Historical Revenue Timeline
Financial Narrative
FIS has traversed a remarkable financial journey over the past decade — from a mid-cap banking software provider to a $40+ billion revenue enterprise, and then through the strategic contraction associated with the Worldpay divestiture. Understanding the financial evolution requires separating organic performance from acquisition-driven growth and recognizing that the headline revenue trajectory masks significant complexity in profitability and capital allocation.
In 2018, the year before the Worldpay acquisition closed, FIS reported total revenue of approximately $8.4 billion. The Worldpay transaction added roughly $4 billion in annual revenue, bringing combined revenues to approximately $12.3 billion in 2020 and growing to $13.9 billion by 2021 and approximately $14.5 billion in 2022. These figures made FIS one of the largest technology companies in the world by revenue, rivaling many more visible software names in terms of scale.

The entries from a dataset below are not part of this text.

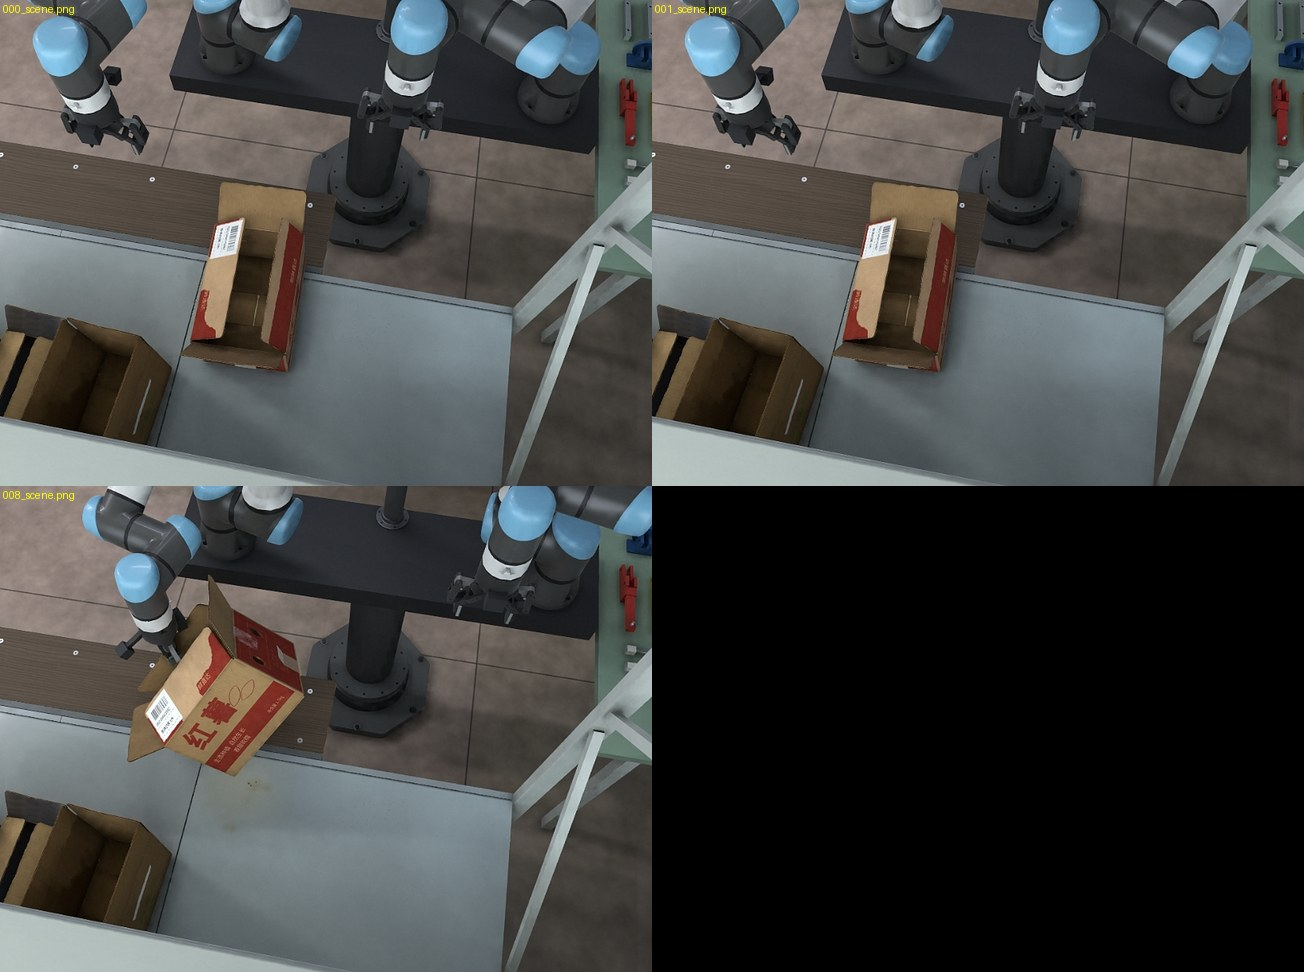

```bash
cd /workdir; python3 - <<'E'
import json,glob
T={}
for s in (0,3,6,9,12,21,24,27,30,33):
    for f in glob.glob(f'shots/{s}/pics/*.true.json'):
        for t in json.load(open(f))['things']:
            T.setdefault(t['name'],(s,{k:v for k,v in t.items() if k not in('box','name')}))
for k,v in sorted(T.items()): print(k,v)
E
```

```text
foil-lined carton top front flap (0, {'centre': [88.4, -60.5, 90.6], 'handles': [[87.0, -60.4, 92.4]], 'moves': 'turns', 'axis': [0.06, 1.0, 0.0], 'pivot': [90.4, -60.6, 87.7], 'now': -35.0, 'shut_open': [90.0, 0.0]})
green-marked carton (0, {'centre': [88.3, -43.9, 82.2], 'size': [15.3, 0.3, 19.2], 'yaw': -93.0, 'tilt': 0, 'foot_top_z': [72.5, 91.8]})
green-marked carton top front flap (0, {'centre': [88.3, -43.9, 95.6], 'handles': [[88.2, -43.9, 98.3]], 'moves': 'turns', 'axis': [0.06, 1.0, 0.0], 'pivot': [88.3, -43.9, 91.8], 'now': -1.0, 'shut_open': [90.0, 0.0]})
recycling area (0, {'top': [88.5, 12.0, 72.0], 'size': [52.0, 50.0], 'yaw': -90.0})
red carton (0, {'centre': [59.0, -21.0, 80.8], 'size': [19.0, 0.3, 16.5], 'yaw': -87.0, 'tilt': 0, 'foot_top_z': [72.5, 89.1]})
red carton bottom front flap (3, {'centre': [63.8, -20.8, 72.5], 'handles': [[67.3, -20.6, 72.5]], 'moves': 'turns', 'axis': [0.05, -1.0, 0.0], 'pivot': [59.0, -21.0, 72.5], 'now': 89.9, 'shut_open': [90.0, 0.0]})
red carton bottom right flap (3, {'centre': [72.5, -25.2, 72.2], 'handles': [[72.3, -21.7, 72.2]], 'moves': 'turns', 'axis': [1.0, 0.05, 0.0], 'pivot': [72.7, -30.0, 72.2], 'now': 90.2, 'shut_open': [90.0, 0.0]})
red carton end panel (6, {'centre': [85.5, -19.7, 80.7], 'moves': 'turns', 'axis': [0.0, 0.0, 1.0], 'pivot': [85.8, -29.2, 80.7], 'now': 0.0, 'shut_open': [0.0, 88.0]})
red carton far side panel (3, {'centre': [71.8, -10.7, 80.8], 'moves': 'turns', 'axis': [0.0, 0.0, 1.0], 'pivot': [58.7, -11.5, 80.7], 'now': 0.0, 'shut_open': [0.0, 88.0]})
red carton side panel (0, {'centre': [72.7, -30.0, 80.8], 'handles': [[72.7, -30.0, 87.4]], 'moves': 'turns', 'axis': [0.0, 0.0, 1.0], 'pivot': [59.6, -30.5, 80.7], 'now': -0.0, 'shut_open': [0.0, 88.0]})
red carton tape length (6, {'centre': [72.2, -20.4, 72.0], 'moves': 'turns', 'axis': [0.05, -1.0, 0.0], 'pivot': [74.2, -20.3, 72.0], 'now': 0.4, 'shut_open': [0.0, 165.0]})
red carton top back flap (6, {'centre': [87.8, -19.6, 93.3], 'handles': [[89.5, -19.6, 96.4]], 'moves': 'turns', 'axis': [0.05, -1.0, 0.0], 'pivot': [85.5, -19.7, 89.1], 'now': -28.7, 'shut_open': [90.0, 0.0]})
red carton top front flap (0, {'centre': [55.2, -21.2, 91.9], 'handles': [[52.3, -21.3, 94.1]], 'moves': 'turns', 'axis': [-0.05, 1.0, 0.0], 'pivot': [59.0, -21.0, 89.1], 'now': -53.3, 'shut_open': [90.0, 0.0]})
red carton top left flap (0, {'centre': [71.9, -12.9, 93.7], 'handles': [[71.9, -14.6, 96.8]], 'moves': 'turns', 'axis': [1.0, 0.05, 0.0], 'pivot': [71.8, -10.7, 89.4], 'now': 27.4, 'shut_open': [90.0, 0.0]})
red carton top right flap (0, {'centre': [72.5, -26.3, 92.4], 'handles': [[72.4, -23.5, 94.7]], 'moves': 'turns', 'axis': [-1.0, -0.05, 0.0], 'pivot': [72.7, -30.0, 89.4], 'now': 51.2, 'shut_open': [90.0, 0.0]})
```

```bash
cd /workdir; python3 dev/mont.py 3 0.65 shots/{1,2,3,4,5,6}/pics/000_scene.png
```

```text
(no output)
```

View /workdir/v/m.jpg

The financial performance beneath the revenue line has been more complicated. GAAP profitability has been persistently obscured by amortization of acquired intangibles — a consequence of the company's acquisition-driven growth strategy. When FIS acquires a company for $43 billion, it assigns value to customer relationships, technology platforms, and trade names that are then amortized over periods ranging from three to fifteen years. These non-cash charges reduce GAAP net income significantly, leading FIS — like most enterprise software companies — to emphasize adjusted EBITDA and adjusted earnings per share as the primary profitability metrics.
On an adjusted basis, FIS has demonstrated solid profitability, with adjusted EBITDA margins in the 40-42% range during peak periods. This margin profile reflects the operating leverage inherent in software businesses — once the platform is built and the customer is contracted, incremental revenue requires relatively modest incremental cost. However, the integration challenges associated with the Worldpay acquisition, combined with the operational complexity of running businesses spanning banking software, capital markets technology, and merchant acquiring simultaneously, compressed margins below management's initial targets.
The Worldpay acquisition's financial performance represents one of the most scrutinized corporate dealmaking episodes in recent fintech history. FIS paid approximately $43 billion in 2019 for a business it subsequently valued at approximately $18.5 billion in 2023. The implied impairment — while partially explained by rising interest rates increasing discount rates applied to future cash flows — also reflects integration execution challenges, competitive dynamics in the merchant acquiring market, and the strategic misfit between a bank-focused technology company and a consumer-merchant payment facilitator. The financial cost to shareholders was substantial.
Free cash flow generation has been a consistent strength of the FIS financial model. The recurring nature of software subscription revenue, combined with the relatively low capital expenditure requirements of a software-centric business, enables FIS to convert a high percentage of adjusted EBITDA into free cash flow. This cash generation has funded the company's dividend program, share repurchase activity, and debt service obligations associated with acquisition financing.
Debt management has been a significant financial theme following the Worldpay transaction. FIS took on substantial leverage to finance the acquisition, and subsequent years involved managing a debt load that constrained capital allocation flexibility. The Worldpay partial divestiture generated approximately $11.7 billion in after-tax proceeds, which were directed primarily toward debt reduction and share repurchases. This deleveraging was viewed positively by the fixed income markets and improved FIS's financial flexibility heading into the post-divestiture era.
Revenue per segment tells an important story about business quality. The Banking Solutions segment, which includes core processing and digital banking, commands the highest recurring revenue percentage and the stickiest customer relationships. Capital Market Solutions serves clients with large technology budgets and sophisticated requirements, generating high contract values. The combination positions FIS well for stable, predictable revenue generation even as the Worldpay business transitions to independent operation under GTCR ownership.